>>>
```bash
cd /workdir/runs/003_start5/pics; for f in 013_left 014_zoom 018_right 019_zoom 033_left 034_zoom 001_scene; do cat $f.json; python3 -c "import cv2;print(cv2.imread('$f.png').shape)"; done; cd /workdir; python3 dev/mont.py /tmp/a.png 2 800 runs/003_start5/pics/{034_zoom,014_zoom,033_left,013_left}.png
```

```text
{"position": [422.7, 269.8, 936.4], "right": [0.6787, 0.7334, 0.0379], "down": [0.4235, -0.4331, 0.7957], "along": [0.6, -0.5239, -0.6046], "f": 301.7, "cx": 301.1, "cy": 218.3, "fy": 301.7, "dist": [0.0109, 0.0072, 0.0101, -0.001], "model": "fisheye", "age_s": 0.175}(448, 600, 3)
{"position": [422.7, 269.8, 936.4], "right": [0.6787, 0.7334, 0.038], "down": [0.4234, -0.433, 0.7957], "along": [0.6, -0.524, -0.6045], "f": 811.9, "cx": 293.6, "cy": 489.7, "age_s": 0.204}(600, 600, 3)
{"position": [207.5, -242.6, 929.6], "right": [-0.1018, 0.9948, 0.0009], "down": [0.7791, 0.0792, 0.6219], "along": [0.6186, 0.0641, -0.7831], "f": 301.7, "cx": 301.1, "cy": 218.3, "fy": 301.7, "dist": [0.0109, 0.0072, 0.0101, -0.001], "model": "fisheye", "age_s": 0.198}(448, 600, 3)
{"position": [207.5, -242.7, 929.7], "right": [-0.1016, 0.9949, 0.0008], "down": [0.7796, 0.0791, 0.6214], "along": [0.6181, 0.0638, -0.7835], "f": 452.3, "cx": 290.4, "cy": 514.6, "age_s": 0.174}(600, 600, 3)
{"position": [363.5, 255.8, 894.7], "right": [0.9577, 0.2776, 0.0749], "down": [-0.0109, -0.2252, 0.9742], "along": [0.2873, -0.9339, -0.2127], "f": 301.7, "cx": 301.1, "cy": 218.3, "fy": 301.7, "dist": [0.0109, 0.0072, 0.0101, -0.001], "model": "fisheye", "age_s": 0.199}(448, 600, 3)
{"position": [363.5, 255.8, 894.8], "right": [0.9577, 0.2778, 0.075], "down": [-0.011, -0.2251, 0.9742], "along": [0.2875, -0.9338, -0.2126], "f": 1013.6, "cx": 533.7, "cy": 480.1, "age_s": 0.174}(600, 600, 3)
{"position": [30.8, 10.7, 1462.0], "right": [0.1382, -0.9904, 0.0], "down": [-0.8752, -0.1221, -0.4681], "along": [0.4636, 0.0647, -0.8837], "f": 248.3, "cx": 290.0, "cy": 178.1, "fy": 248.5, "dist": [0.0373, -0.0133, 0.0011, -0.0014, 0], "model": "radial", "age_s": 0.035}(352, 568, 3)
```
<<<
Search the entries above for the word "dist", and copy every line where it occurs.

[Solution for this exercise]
{"position": [422.7, 269.8, 936.4], "right": [0.6787, 0.7334, 0.0379], "down": [0.4235, -0.4331, 0.7957], "along": [0.6, -0.5239, -0.6046], "f": 301.7, "cx": 301.1, "cy": 218.3, "fy": 301.7, "dist": [0.0109, 0.0072, 0.0101, -0.001], "model": "fisheye", "age_s": 0.175}(448, 600, 3)
{"position": [207.5, -242.6, 929.6], "right": [-0.1018, 0.9948, 0.0009], "down": [0.7791, 0.0792, 0.6219], "along": [0.6186, 0.0641, -0.7831], "f": 301.7, "cx": 301.1, "cy": 218.3, "fy": 301.7, "dist": [0.0109, 0.0072, 0.0101, -0.001], "model": "fisheye", "age_s": 0.198}(448, 600, 3)
{"position": [363.5, 255.8, 894.7], "right": [0.9577, 0.2776, 0.0749], "down": [-0.0109, -0.2252, 0.9742], "along": [0.2873, -0.9339, -0.2127], "f": 301.7, "cx": 301.1, "cy": 218.3, "fy": 301.7, "dist": [0.0109, 0.0072, 0.0101, -0.001], "model": "fisheye", "age_s": 0.199}(448, 600, 3)
{"position": [30.8, 10.7, 1462.0], "right": [0.1382, -0.9904, 0.0], "down": [-0.8752, -0.1221, -0.4681], "along": [0.4636, 0.0647, -0.8837], "f": 248.3, "cx": 290.0, "cy": 178.1, "fy": 248.5, "dist": [0.0373, -0.0133, 0.0011, -0.0014, 0], "model": "radial", "age_s": 0.035}(352, 568, 3)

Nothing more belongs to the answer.